In 1998, 46 state attorneys general negotiated a settlement with tobacco producers after several successful state suits against tobacco companies based on recovering the cost of Medicaid payments for tobacco-related illnesses. The settlement yielded payments to the states that totaled $200 billion, which converted to an average annual payment to each state of $180 million in perpetuity. To generate the revenue the tobacco producers were allowed to collude and raise prices, doubling the wholesale price of cigarettes. Total sales volume went down. Profits went up. In effect the tobacco firms became well-paid tax collectors for the states.
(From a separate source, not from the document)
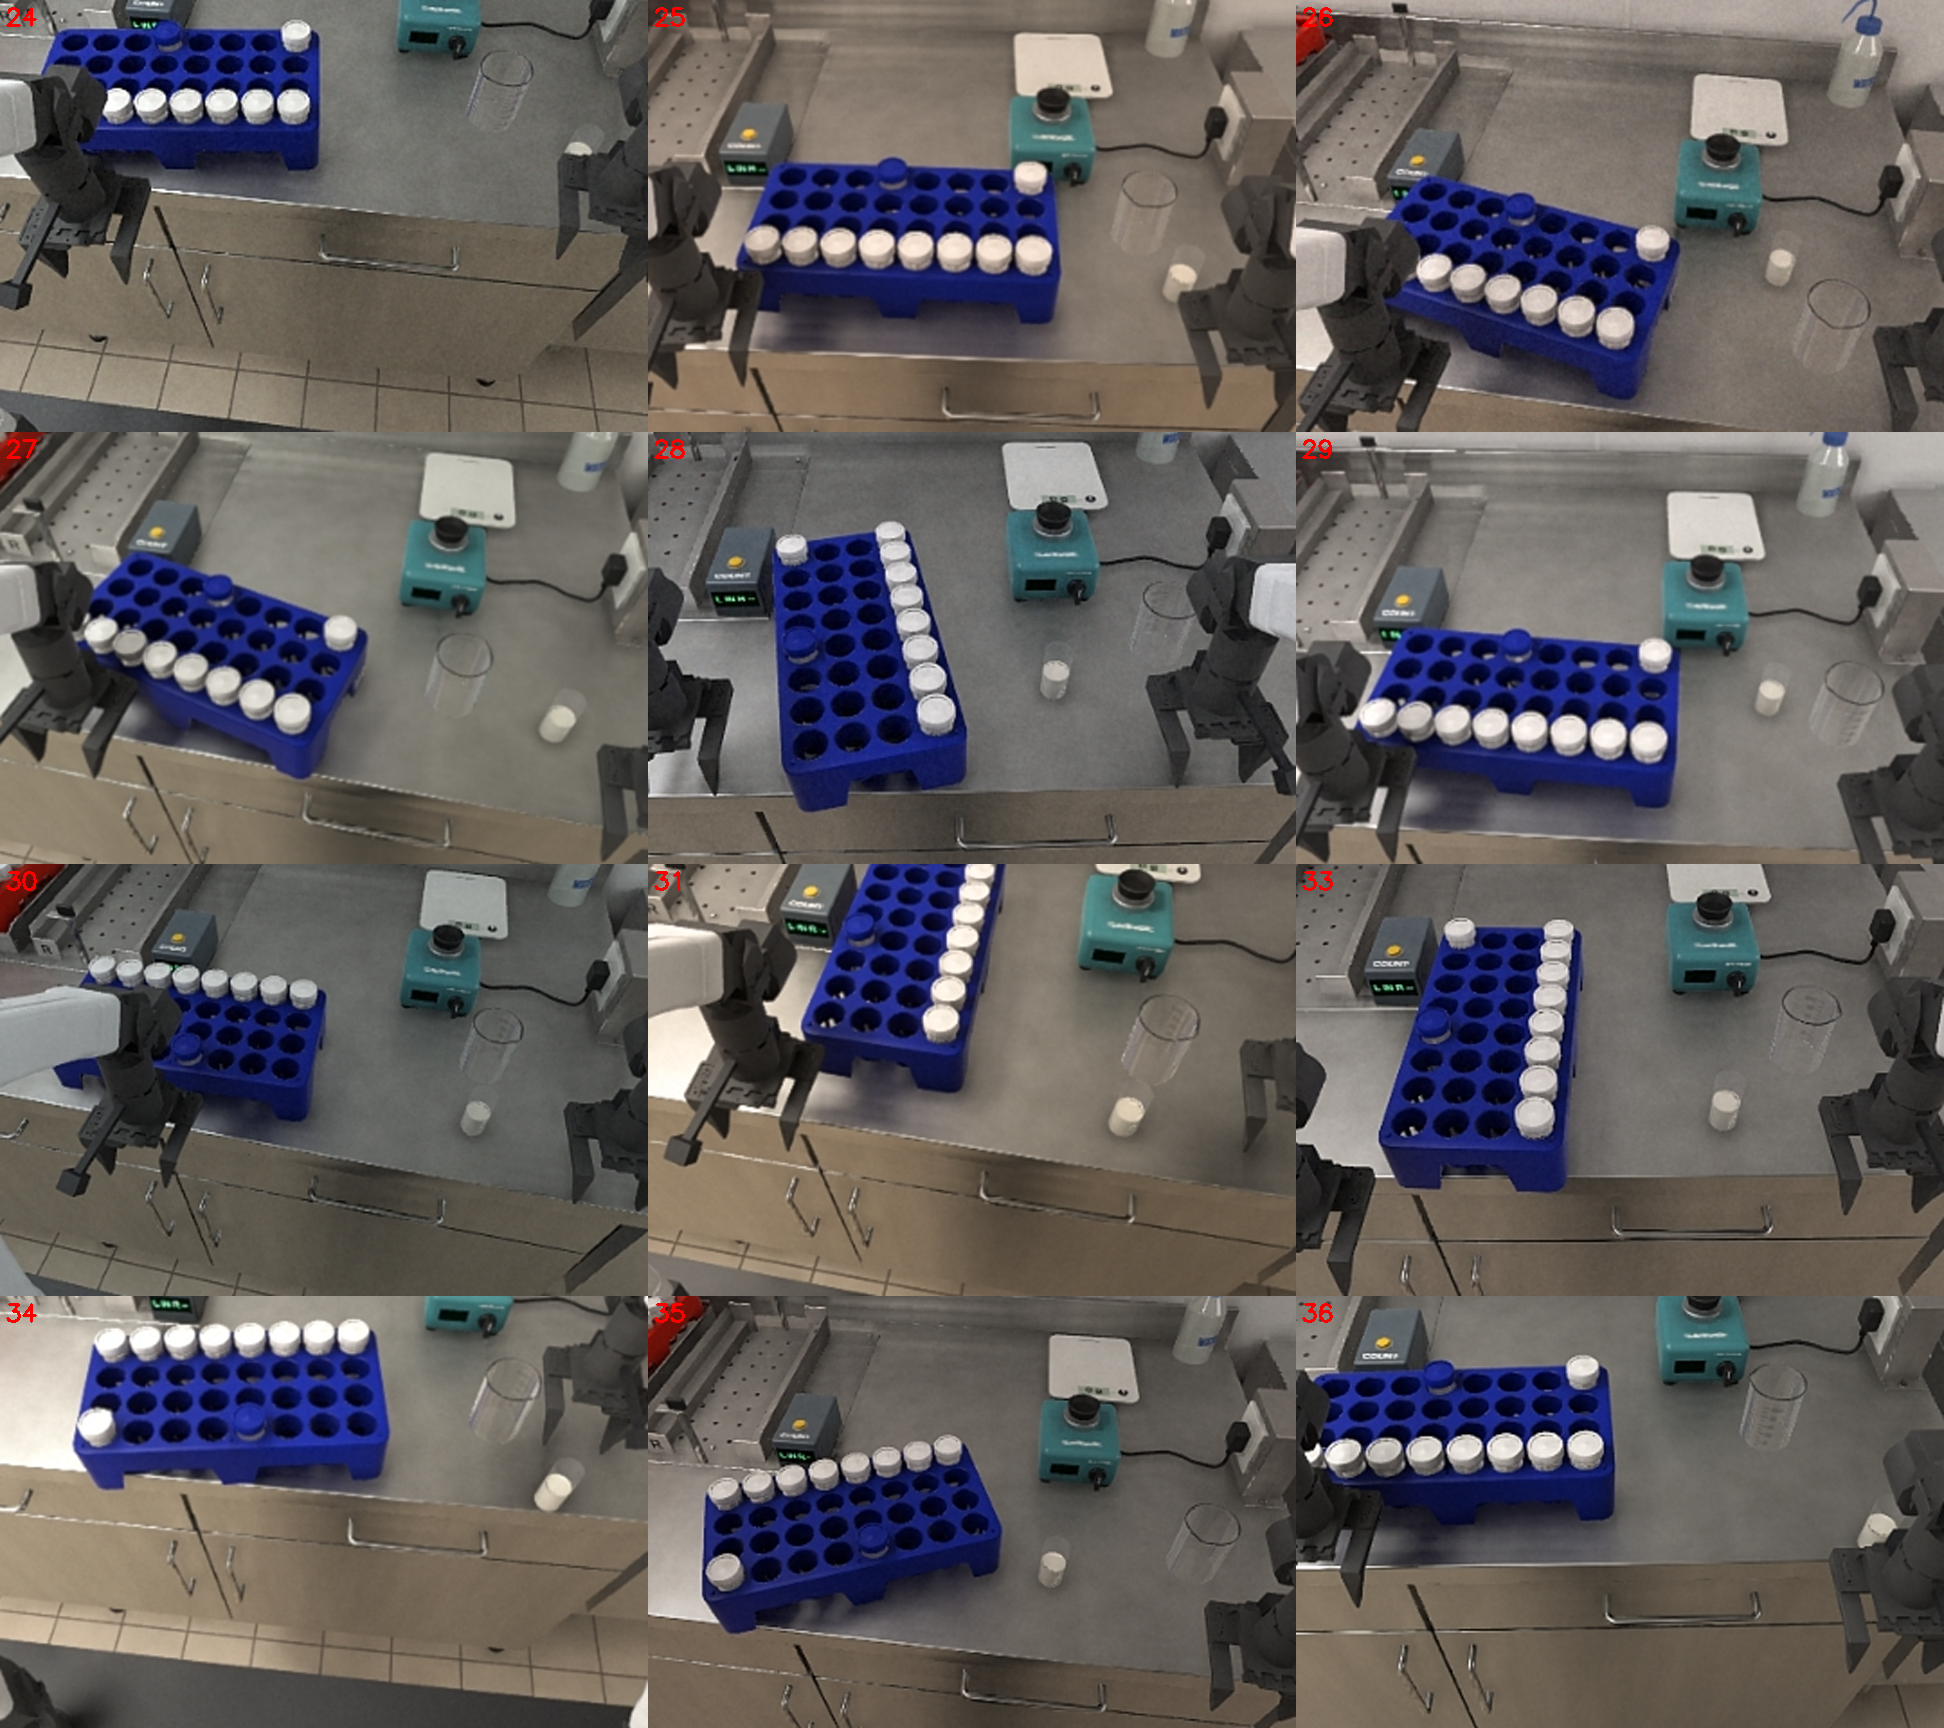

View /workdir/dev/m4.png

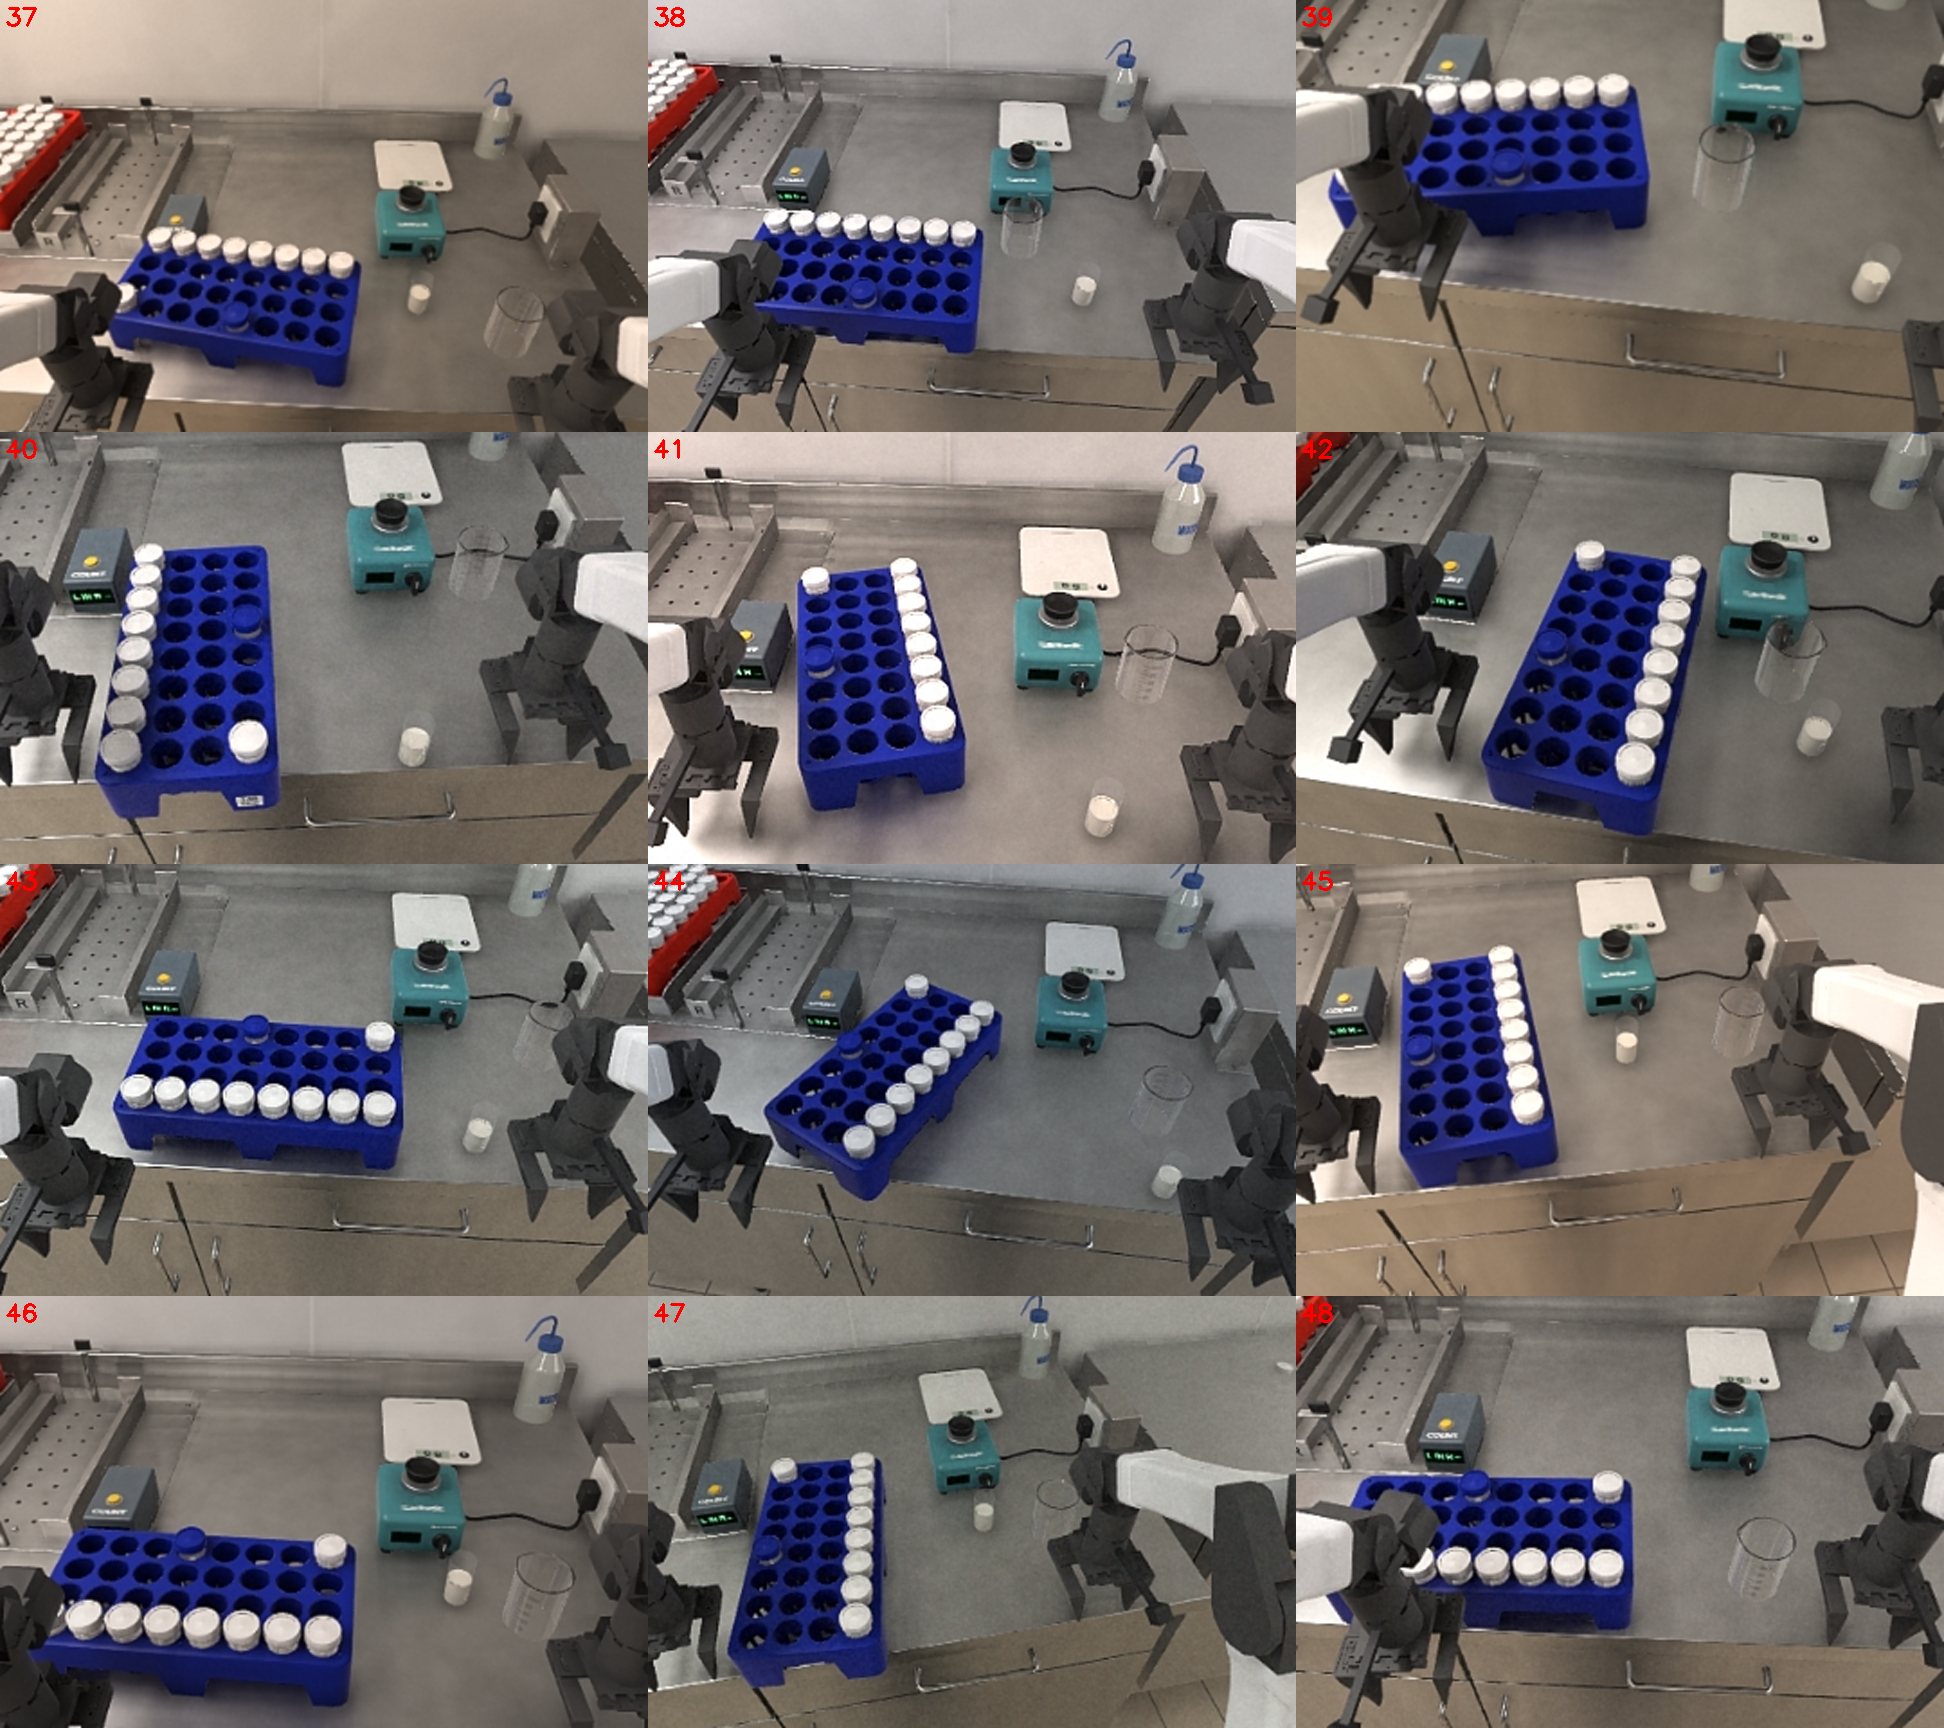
The settlement also contained a rich set of regulations that affected the marketing of tobacco products to youthful consumers.

Industry-Serving Regulation

No, there is no evidence to suggest that tobacco has until now been “an industry that has gone basically unregulated.” But there is ample evidence that tobacco regulation has served the interests of the industry and the politicians that broker favors to the industry. Meanwhile, consumers of tobacco products, who are generally a lower-income population, have been denied the benefits of competitively determined product information; they also have unwittingly become major sources of revenue for state politicians, who generally provide more benefits to higher-income than lower-income consumers.

One can only speculate about what might have happened had the FTC not outlawed health-effects advertising and had the industry not become one of the more regulated industries in America.